Adam M. Zucker (born October 27, 1976) is a sportscaster who works for CBS Sports and CBS Sports Network. He has been with CBS Sports Network since 2003 as lead anchor.

==Early life and education==
Zucker is a native of Mountain Lakes, New Jersey, and a 1994 graduate of Mountain Lakes High School, which inducted him into its hall of fame in 2016. He graduated from Syracuse University's S. I. Newhouse School of Public Communications in 1998 with a degree in broadcast journalism.

==Career==
Zucker began his career as a sideline reporter and as an on-site host for football games for the Syracuse Radio Network. He also worked as a sports reporter and sports anchor for local television stations: WBRE-TV and was a sports reporter at WTVH-TV.

===CBS Sports===
Zucker is a studio host for CBS Sports and CBS Sports Network, hosting College Football Today, Inside College Football, and Inside College Basketball. He has also called CBS Sports Spectacular's coverage of the College Home Run Derby. He also hosts Inside College Football and Inside College Basketball for the CBS Sports Network, in addition to hosting the College World Series, the NCAA Men's Basketball Championship, and the Men's and Women's lacrosse championship, along with narrating many of the network's other original programs and documents.

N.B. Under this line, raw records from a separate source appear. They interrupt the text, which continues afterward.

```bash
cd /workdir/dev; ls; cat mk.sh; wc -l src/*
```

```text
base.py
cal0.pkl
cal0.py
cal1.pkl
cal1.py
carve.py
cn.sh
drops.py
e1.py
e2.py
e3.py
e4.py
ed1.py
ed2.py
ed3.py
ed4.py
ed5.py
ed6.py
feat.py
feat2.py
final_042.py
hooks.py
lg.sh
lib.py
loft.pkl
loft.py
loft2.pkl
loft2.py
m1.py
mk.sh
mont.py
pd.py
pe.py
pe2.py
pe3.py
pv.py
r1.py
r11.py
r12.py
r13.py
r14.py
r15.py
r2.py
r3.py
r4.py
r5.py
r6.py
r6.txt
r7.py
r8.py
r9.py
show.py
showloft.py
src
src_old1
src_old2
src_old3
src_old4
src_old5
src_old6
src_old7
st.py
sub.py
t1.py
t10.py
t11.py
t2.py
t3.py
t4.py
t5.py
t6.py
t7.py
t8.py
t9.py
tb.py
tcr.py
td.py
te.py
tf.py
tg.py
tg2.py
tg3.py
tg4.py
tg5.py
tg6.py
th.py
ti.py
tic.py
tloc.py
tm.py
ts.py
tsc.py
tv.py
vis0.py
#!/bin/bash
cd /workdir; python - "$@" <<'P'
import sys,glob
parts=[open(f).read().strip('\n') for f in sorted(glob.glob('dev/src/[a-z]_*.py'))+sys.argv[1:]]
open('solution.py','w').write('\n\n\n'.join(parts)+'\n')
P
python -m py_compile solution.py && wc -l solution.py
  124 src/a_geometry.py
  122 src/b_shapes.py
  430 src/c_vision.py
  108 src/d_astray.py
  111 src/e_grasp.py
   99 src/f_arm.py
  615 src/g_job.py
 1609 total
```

Beginning in 2011, he was named fill-in studio host of College Football on CBS when Tim Brando was on assignment before he was named permanent studio host in 2014 after Brando left for Fox Sports. Beginning in 2015, he was named fill-in studio host of College Basketball on CBS when fellow CBS colleague, Greg Gumbel, was on assignment, and following Gumbel’s family health issues and eventual death from cancer in 2024, he would permanently replace him as studio host, and he would also permanently replace him as studio host of the NCAA Men’s Basketball Championship Selection Show.

==Personal life==
Zucker lives in the New York City area with his wife and their son, Max, and their daughter.